What is a hard market in insurance and why does it matter?

A hard market occurs when insurers raise premiums 5-15% annually following catastrophic losses or periods of low profitability. We're currently in a hard market (2023-2026) after COVID losses, hurricanes, wildfires, and social inflation. Auto rates up 10-20%, homeowners up 15-25%, commercial property up 8-12%. This pricing power drives record profitability—Progressive's combined ratio improved from 95% to 89.7%. Hard markets are the best time to own insurance stocks. Expect strong earnings and accelerating dividend growth through 2026-2027.

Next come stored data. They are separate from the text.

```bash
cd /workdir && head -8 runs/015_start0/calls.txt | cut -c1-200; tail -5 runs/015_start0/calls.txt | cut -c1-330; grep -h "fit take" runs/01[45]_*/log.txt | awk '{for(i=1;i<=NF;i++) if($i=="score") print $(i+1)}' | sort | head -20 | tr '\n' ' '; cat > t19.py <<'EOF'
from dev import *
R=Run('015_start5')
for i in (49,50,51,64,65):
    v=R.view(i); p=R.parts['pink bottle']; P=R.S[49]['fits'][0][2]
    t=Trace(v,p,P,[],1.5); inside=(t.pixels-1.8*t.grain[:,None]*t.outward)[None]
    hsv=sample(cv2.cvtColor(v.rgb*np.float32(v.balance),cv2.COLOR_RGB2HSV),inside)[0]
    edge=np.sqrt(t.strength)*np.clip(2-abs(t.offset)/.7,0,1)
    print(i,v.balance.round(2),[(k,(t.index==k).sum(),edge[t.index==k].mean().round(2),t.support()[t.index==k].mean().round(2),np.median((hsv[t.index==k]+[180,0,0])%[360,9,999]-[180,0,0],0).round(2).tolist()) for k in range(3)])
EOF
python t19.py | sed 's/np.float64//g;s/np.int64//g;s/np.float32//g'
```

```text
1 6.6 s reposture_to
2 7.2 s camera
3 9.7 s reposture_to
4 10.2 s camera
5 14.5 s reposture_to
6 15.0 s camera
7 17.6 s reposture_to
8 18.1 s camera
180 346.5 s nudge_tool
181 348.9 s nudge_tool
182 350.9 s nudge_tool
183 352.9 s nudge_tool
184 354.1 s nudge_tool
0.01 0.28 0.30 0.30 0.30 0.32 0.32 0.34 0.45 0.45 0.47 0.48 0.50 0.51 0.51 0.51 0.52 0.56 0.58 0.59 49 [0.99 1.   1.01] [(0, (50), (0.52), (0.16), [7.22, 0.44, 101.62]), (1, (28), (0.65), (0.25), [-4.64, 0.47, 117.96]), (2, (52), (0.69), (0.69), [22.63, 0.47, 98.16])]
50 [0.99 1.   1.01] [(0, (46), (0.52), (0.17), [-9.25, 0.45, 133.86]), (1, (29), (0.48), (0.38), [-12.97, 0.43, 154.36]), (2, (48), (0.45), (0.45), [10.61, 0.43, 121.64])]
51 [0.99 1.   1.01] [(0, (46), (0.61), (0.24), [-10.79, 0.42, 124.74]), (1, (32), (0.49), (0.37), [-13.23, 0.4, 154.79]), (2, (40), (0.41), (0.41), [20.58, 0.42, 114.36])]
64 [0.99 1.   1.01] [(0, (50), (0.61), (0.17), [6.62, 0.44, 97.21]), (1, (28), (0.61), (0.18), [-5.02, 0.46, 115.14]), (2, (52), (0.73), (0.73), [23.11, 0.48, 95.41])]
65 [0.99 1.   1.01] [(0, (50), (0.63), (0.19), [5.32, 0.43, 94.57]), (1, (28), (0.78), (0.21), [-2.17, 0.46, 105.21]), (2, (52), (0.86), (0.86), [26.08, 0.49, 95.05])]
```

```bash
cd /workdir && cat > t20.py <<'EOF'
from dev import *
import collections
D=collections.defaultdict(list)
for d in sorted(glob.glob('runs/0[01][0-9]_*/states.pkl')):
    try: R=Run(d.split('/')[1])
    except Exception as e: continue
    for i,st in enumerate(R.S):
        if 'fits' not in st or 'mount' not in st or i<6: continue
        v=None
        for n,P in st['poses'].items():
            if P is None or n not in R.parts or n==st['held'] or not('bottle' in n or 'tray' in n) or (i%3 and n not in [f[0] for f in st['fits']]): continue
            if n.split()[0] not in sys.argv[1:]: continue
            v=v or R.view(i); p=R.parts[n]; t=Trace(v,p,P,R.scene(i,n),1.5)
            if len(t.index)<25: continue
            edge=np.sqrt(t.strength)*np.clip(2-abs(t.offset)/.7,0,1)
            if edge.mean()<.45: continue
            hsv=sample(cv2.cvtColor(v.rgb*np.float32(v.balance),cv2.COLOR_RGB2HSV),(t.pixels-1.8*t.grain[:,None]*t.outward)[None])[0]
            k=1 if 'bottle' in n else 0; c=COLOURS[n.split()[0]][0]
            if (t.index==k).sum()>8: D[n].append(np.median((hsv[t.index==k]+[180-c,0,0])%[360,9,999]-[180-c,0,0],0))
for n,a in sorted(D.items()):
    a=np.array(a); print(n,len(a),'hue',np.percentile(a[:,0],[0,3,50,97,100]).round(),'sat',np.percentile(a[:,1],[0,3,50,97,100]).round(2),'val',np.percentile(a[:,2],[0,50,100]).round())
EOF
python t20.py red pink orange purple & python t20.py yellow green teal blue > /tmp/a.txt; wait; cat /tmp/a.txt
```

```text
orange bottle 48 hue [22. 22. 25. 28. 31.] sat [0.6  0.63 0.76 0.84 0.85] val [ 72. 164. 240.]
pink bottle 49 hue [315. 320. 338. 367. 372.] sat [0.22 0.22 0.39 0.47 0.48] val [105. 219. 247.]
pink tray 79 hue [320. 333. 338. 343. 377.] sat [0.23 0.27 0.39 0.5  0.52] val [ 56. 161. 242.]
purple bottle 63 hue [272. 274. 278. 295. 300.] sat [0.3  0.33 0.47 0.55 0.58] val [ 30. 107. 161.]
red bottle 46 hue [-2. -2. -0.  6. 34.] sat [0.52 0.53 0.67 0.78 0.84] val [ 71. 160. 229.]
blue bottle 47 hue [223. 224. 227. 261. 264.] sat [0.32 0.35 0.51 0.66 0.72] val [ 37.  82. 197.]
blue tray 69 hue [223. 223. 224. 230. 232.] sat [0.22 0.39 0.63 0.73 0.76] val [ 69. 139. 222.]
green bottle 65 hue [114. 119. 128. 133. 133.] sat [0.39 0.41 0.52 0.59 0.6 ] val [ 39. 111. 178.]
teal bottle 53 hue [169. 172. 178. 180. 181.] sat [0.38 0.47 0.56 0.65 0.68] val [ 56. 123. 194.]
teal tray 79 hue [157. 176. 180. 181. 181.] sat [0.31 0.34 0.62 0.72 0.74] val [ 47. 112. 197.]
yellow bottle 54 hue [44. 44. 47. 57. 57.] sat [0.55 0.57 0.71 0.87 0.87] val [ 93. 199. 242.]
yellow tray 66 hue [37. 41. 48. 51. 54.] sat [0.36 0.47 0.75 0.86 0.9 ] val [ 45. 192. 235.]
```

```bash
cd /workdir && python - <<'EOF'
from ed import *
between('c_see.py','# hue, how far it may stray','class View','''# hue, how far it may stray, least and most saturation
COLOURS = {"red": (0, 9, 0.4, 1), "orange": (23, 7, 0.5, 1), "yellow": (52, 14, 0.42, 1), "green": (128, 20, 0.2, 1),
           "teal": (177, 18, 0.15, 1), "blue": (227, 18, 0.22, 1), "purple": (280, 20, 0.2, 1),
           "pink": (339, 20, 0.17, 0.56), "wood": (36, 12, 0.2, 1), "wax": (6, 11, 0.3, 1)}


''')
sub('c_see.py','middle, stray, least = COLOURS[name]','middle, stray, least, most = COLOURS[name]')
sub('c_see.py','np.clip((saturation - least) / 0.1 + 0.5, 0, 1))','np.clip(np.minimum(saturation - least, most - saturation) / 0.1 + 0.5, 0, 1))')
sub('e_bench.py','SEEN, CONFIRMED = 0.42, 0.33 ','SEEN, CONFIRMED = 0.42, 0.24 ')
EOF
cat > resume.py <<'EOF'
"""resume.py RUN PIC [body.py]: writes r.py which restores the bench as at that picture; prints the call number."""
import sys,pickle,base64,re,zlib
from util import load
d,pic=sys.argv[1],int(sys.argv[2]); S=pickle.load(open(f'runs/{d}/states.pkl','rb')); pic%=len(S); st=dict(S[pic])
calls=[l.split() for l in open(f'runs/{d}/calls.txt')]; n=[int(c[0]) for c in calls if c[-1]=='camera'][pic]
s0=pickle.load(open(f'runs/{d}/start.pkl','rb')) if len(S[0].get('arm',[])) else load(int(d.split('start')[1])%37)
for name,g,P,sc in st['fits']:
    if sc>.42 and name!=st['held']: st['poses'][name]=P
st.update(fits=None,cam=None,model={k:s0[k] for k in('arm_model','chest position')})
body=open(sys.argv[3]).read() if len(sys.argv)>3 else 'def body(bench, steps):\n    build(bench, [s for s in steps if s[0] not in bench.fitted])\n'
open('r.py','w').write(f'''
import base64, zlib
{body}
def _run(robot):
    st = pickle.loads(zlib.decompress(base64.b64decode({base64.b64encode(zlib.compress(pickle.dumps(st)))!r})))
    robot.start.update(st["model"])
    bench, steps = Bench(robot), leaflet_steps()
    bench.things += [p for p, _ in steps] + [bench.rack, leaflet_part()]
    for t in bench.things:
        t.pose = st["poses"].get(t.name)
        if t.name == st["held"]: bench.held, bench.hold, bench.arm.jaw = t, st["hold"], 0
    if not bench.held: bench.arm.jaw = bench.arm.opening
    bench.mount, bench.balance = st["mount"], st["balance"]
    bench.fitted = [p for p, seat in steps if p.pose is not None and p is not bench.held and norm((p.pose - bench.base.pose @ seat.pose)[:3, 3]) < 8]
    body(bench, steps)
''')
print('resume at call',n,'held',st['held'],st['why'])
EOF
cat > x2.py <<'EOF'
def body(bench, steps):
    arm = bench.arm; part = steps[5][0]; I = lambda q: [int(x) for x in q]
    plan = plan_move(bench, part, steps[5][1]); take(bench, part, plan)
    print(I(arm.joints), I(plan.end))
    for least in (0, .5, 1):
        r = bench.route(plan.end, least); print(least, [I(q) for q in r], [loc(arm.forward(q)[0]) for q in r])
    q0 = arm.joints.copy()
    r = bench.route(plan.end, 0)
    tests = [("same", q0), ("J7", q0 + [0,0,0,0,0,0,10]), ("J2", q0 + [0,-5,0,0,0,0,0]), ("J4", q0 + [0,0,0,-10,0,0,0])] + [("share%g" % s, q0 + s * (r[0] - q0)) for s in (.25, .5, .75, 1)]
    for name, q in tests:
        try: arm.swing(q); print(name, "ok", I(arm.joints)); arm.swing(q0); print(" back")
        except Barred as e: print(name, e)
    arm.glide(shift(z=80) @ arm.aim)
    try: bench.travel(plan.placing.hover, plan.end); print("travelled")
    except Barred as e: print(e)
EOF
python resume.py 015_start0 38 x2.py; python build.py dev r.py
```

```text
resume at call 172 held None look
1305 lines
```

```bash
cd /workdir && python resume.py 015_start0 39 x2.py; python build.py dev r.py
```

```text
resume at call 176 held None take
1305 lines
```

How do rising interest rates affect insurance stocks?

Property-casualty insurers benefit significantly from rising rates. They invest premiums (float) in bonds and earn higher yields. With 10-year Treasuries at 4.5% vs. 1.5% in 2020, investment income soared 150-200%. Life insurers face mixed effects: higher rates boost investment returns but can reduce demand for annuities as alternatives (bonds, CDs) become more attractive. Overall, 2024-2026 rate environment favors P&C insurers (PGR, TRV, CB) over life insurers (MET, PRU).

What is the combined ratio and why is it important?

Combined ratio = (Claims + Expenses) / Premiums. Below 100% = underwriting profit. Above 100% = underwriting loss. Progressive's 89.7% combined ratio means they profit $10.30 per $100 in premiums before investment income. Industry average is 96-98%. Best insurers consistently achieve sub-95% ratios through superior pricing (telematics data), risk selection, and claims management. Look for multi-year trends below 95%. Avoid insurers with sustained ratios above 100%—they're losing money on underwriting and relying entirely on investment income.

Should I invest in individual insurance stocks or an insurance ETF?

Individual insurance stocks offer higher dividend growth (PGR at 22.5%, ALL at 11.8%) but require research and monitoring of underwriting cycles. Insurance ETFs like KIE provide diversification across 50+ insurers but dilute the best performers with mediocre ones and charge fees (0.35%). Best approach: own 4-6 top-quality insurers (PGR, TRV, CB, AFL, MET, BRK.B) to capture 80% of sector upside with adequate diversification. Skip ETFs unless you want zero-effort exposure.

How much of my portfolio should be in insurance stocks?

Insurance should be 5-15% of a diversified dividend portfolio. While defensive, insurance stocks face catastrophe risk and underwriting cycles. Combine insurance (5-15%) with other financial stocks like banks (10-15%), plus consumer staples, healthcare, utilities, and industrials for proper sector balance. If you're bullish on the current hard market, you can overweight to 15-20% through 2026, then trim as the cycle peaks. Never exceed 25% in any single sector.